Malkin Holdings, the management team of The Empire State Building, are already among the greenest in the commercial property sector thanks to the massive investment they have made in energy efficient retrofitting. Now, CEO Tony Malkin is now upping the ante with a commitment to buy the landmark building’s energy from renewable sources.
To achieve this, the Empire State Building will purchase 55 million kilowatt-hours worth of Renewable Energy Certificates annually — enough to cover its yearly electricity consumption – from Green Mountain Energy, a renewable power and carbon offset retailer. The certificates are sourced through NRG’s wind power facilities. Tony Malkin believes the move will deliver a competitive advantage in attracting the best credit tenants at the best rents.
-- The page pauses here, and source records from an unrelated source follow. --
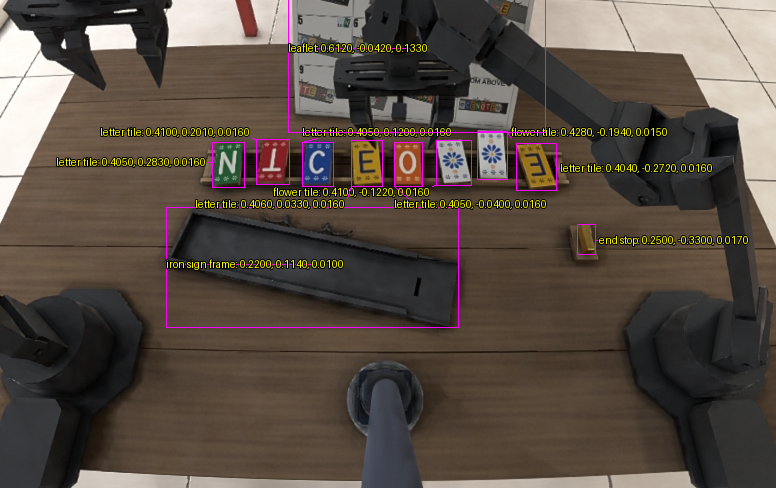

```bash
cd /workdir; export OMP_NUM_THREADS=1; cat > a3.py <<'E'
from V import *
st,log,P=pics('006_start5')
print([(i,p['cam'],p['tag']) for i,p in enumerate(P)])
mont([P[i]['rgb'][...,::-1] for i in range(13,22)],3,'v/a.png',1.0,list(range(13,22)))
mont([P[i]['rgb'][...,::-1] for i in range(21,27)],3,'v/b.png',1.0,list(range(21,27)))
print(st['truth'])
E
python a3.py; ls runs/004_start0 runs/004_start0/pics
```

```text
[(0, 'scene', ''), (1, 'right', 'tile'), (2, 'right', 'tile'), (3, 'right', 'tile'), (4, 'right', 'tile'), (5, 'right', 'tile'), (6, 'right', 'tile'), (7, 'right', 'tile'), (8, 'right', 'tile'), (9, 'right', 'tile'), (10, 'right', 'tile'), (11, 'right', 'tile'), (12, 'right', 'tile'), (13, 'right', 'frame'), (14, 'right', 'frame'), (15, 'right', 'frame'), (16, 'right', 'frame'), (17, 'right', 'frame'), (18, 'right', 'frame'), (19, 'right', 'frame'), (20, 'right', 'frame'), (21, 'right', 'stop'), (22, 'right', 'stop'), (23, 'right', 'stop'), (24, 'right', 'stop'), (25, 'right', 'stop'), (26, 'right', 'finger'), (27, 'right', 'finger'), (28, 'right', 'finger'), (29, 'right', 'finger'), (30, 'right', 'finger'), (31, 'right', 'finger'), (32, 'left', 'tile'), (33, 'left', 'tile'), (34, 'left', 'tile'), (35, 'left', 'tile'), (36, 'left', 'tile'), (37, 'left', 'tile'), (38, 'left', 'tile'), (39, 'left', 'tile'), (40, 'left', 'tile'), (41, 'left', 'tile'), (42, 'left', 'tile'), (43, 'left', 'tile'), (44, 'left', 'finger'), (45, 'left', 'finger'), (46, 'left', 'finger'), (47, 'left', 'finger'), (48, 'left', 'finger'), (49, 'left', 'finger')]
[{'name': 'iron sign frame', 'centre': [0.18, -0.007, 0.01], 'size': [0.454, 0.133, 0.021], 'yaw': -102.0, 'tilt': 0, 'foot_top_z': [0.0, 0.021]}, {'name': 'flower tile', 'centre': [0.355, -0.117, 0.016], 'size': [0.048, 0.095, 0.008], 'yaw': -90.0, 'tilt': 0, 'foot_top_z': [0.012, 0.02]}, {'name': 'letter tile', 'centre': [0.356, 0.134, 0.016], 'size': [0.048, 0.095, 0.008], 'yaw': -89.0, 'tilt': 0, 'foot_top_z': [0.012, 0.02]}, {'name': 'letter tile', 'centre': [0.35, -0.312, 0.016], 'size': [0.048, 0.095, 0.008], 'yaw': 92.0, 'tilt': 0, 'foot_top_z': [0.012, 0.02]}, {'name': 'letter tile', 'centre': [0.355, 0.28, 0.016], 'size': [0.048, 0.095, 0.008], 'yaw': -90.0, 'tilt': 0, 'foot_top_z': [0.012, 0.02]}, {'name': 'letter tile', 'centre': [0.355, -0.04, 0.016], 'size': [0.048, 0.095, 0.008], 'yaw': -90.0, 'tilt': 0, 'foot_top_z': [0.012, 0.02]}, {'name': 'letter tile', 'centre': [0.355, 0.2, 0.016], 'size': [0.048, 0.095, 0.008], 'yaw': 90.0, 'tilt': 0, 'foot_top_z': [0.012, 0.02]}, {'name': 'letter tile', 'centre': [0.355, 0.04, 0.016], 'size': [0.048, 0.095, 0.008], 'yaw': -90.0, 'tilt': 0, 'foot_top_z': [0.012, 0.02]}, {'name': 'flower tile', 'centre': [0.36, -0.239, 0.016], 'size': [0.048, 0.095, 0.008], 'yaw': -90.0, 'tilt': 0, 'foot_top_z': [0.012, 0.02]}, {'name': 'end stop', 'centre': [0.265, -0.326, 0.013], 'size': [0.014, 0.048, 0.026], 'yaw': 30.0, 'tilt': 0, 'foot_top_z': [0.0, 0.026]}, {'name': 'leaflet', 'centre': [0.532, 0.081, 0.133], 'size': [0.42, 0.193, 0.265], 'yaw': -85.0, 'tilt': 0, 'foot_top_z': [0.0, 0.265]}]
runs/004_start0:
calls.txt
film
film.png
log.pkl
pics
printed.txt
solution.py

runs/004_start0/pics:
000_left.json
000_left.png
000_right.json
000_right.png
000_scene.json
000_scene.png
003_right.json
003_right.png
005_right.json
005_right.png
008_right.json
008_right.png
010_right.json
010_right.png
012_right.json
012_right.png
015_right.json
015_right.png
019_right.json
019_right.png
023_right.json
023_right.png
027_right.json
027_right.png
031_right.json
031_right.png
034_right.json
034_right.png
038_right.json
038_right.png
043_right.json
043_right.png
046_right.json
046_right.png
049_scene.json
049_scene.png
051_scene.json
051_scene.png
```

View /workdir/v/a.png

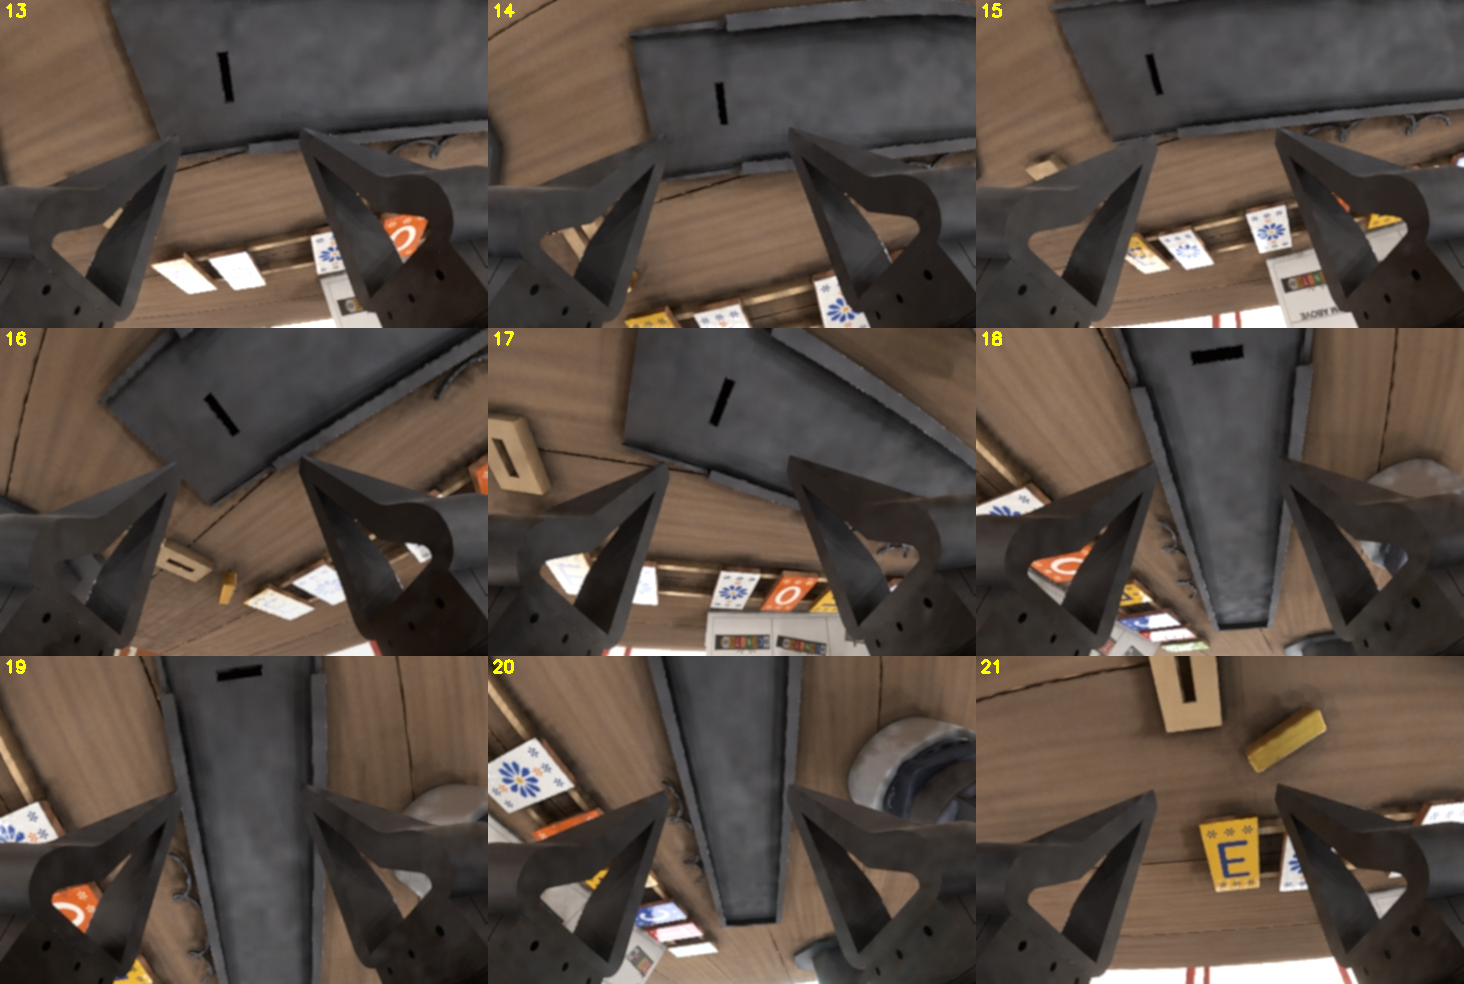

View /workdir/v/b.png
Renewable energy certificates are non-tangible assets representing the environmental, social, and other non-power qualities of renewable electricity generation. One R.E.C. is created for every 1,000 kilowatt-hours of renewable power generated, and the certificates can be sold with, or in some cases separately, from the power.
There is some scepticism around R.E.C. sales, notably around their use as a bit of greenwash. The Utility Reform Network, a California consumer advocacy organization, suggests there are two scenarios where R.E.C. sales do make a difference:
(1) The R.E.C.’s are sold under a long-term contract and this long-term contract allows a new renewable generation facility to receive financing and achieve commercial operations. In this case, the long-term R.E.C. deal provides critical revenues that enable the project to be financed.
(2) The R.E.C.’s are sold by a facility with high operational costs and the facility would shut down without future R.E.C. revenues. It is possible that some high-cost biomass plants could meet this criterion if their fuel costs are significant and they lack a sufficiently lucrative energy off-take agreement. The key question is whether the facility is likely to continue to operate based only on energy market revenues (without any R.E.C. sales). In the case of an existing wind project, there is no chance that a R.E.C. deal makes a difference because the operational costs are low and most wind projects receive lucrative federal tax credits based on production over the first 10 years. Once a wind project is online, the facility will continue to operate with or without a R.E.C. deal.
What’s clear is that The Empire State Building’s R.E.C. outlay is significant: it will more than double the amount of renewable power that any other commercial customer in New York City is currently buying.